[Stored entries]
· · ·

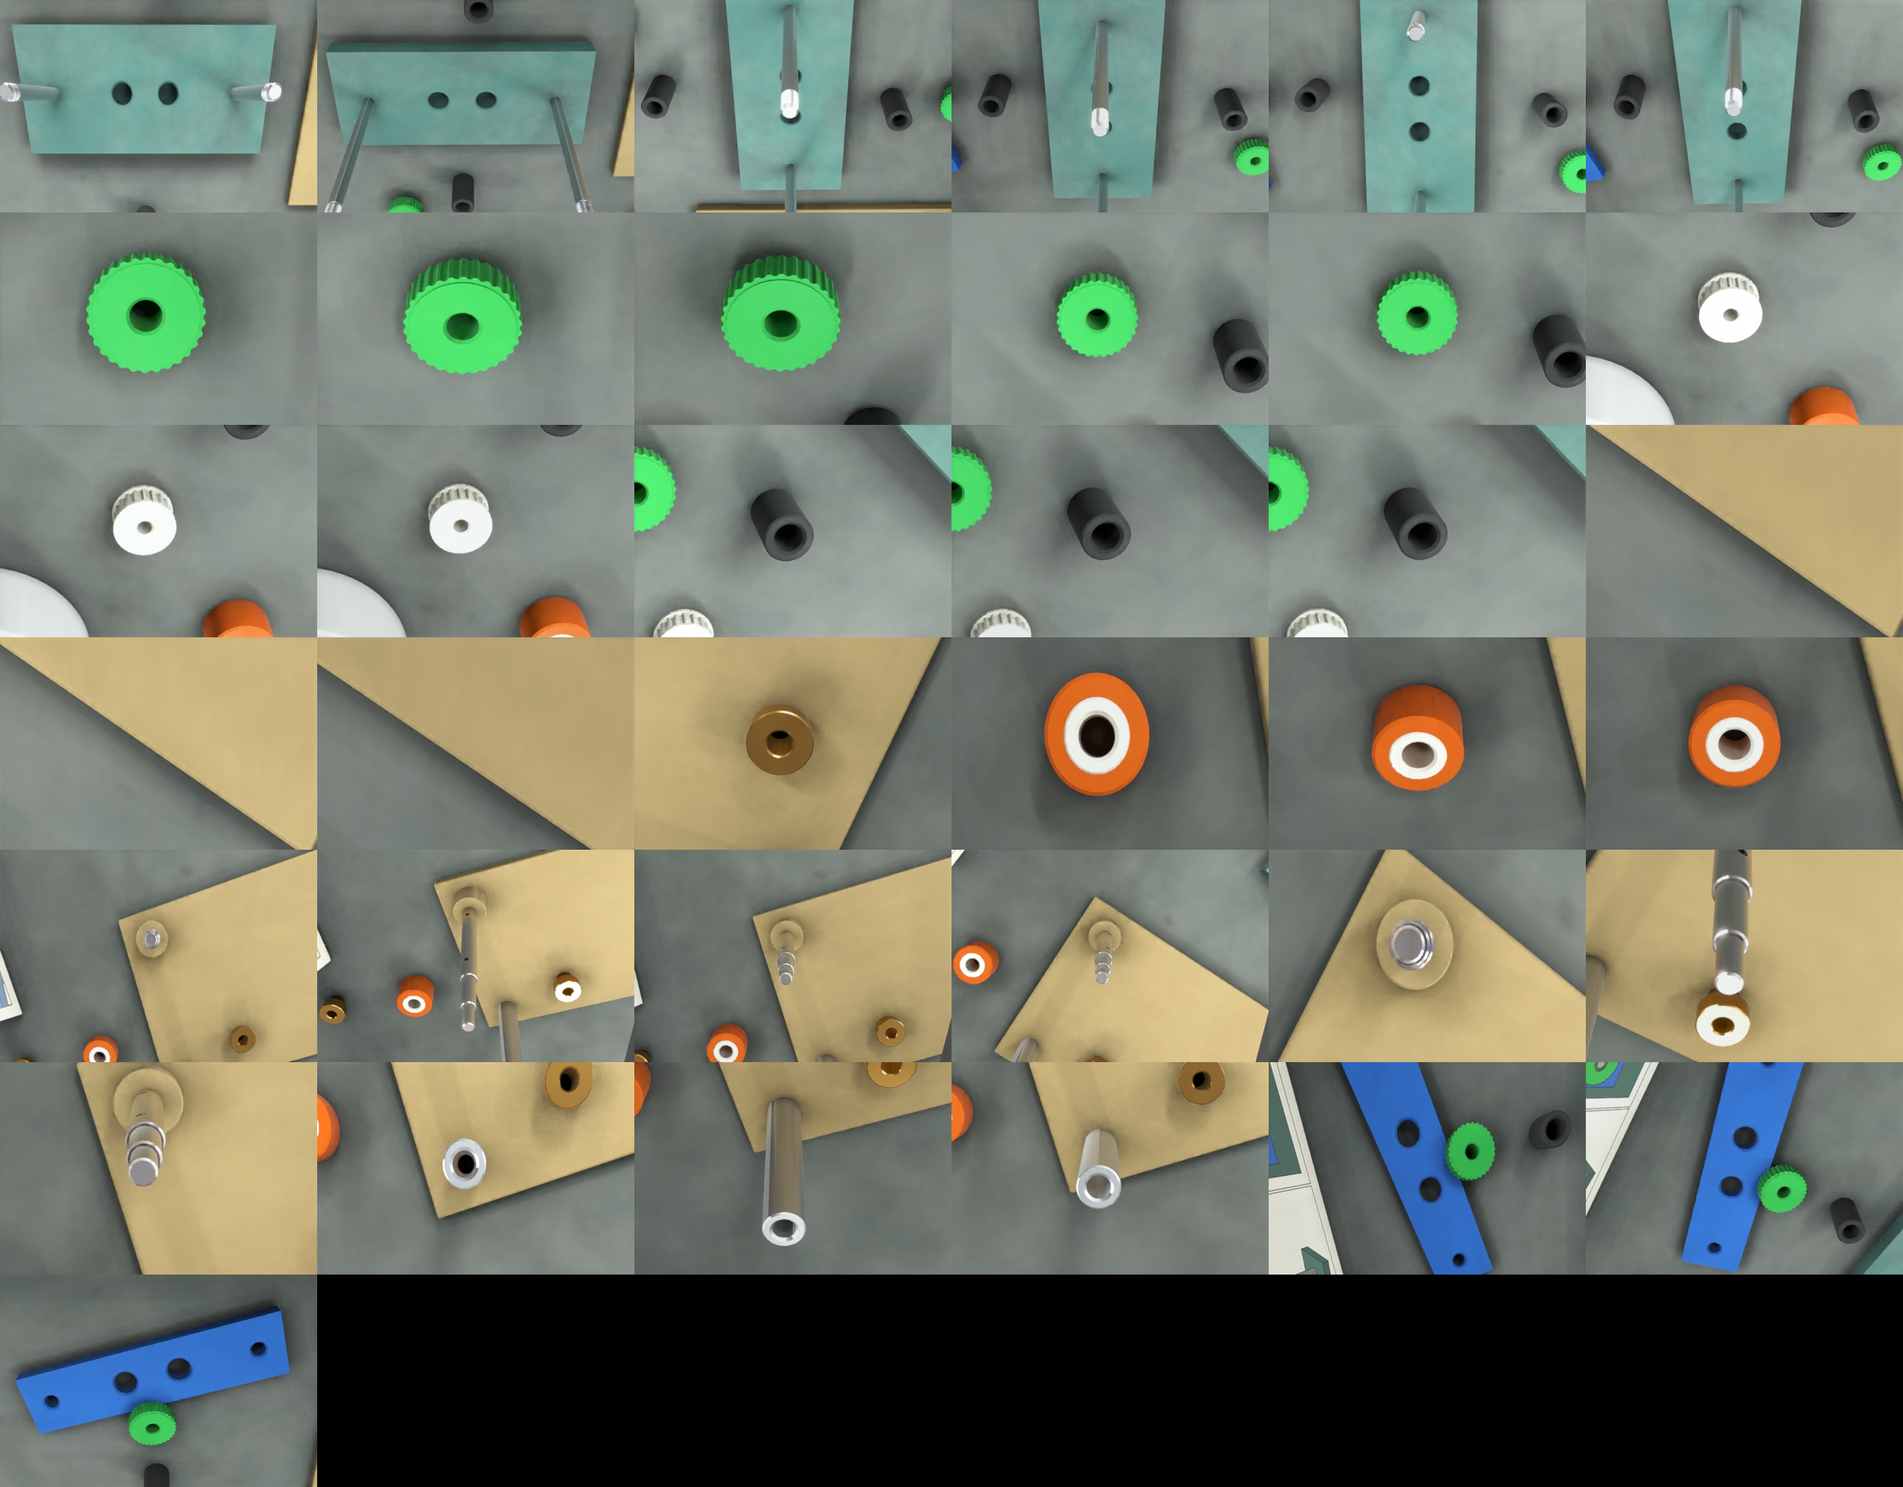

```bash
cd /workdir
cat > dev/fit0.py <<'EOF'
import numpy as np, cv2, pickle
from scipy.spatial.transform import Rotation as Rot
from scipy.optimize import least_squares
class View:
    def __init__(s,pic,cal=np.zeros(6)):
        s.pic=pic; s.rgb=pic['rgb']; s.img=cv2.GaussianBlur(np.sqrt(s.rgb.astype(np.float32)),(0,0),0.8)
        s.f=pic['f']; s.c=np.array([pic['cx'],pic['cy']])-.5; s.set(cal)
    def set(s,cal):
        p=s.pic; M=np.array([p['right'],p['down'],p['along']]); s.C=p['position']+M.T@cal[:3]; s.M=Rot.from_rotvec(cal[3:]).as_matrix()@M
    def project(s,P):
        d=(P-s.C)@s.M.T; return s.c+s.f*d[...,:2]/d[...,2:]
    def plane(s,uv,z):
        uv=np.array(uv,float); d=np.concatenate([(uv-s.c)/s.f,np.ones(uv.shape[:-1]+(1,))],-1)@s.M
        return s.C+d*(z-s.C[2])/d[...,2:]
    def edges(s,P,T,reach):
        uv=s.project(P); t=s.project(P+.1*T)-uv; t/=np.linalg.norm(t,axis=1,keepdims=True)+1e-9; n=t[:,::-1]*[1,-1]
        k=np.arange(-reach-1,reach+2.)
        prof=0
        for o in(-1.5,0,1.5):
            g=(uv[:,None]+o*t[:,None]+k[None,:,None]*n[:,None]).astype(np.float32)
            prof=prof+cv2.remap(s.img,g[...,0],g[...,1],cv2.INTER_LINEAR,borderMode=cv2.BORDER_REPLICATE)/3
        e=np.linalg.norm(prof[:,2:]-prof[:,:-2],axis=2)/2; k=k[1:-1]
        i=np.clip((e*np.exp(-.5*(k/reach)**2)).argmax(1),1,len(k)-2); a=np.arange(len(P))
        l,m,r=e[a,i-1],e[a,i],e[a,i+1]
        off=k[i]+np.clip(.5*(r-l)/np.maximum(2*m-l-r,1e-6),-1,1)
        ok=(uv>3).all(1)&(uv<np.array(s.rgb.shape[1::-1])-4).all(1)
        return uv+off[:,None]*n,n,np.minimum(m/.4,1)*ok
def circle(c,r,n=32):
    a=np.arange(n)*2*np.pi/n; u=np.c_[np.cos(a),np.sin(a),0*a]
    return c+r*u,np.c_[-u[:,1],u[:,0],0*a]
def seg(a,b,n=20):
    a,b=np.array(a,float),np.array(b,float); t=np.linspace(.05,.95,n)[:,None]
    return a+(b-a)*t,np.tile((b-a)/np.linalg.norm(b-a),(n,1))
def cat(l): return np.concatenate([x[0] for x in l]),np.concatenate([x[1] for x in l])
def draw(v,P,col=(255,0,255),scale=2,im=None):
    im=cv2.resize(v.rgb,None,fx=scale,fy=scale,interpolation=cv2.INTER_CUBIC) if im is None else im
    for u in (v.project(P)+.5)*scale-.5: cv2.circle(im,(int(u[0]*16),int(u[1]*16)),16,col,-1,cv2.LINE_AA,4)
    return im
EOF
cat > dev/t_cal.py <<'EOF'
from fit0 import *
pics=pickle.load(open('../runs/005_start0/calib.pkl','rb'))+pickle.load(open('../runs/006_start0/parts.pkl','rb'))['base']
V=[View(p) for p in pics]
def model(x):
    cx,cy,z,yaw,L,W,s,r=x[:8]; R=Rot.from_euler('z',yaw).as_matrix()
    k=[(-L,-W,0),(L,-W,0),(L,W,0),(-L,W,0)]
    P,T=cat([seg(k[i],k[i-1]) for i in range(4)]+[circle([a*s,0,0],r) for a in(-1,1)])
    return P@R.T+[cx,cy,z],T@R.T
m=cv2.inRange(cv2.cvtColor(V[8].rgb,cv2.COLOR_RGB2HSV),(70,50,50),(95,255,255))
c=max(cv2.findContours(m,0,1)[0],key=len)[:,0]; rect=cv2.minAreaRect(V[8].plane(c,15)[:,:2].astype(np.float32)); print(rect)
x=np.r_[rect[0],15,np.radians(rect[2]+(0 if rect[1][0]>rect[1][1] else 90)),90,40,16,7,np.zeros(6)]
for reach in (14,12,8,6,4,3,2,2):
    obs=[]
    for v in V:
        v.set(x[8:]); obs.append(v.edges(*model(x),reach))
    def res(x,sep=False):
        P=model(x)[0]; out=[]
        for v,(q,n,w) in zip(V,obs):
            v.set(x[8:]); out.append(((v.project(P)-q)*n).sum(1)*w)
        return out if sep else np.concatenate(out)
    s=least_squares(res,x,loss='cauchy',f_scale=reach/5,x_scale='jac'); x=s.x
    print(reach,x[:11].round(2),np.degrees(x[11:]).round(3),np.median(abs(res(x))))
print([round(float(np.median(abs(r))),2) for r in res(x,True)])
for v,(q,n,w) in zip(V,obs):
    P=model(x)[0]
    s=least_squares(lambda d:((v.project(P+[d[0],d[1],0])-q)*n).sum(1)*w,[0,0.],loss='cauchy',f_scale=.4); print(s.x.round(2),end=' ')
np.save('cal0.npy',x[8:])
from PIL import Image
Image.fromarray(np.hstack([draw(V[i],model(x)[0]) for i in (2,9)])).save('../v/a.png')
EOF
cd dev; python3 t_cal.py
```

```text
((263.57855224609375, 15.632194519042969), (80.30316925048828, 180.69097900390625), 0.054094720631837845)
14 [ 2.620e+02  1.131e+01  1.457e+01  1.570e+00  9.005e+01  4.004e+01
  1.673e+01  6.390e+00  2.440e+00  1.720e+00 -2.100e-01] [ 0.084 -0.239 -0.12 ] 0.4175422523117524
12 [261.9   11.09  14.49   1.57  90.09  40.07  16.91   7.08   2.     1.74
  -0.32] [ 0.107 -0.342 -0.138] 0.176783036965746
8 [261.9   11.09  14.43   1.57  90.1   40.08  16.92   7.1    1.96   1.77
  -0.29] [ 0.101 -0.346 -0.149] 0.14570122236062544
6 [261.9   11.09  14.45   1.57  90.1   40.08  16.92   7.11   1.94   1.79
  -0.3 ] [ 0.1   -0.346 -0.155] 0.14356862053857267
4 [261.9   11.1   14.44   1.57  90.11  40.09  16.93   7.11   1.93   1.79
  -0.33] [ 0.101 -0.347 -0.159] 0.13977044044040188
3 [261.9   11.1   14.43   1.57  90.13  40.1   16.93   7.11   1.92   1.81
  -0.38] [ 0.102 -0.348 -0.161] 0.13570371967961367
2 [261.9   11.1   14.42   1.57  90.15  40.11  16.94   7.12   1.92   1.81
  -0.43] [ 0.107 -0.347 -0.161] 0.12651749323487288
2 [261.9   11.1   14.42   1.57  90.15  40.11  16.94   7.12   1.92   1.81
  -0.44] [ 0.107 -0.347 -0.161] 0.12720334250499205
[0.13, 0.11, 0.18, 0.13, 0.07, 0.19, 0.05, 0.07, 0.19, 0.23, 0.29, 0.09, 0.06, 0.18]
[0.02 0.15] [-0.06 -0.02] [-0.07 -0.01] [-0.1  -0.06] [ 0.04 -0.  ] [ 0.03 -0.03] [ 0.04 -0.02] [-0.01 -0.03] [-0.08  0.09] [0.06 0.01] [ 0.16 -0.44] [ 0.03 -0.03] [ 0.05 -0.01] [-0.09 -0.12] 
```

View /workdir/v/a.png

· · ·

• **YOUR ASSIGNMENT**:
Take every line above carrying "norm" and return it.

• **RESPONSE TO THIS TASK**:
        uv=s.project(P); t=s.project(P+.1*T)-uv; t/=np.linalg.norm(t,axis=1,keepdims=True)+1e-9; n=t[:,::-1]*[1,-1]
        e=np.linalg.norm(prof[:,2:]-prof[:,:-2],axis=2)/2; k=k[1:-1]
    return a+(b-a)*t,np.tile((b-a)/np.linalg.norm(b-a),(n,1))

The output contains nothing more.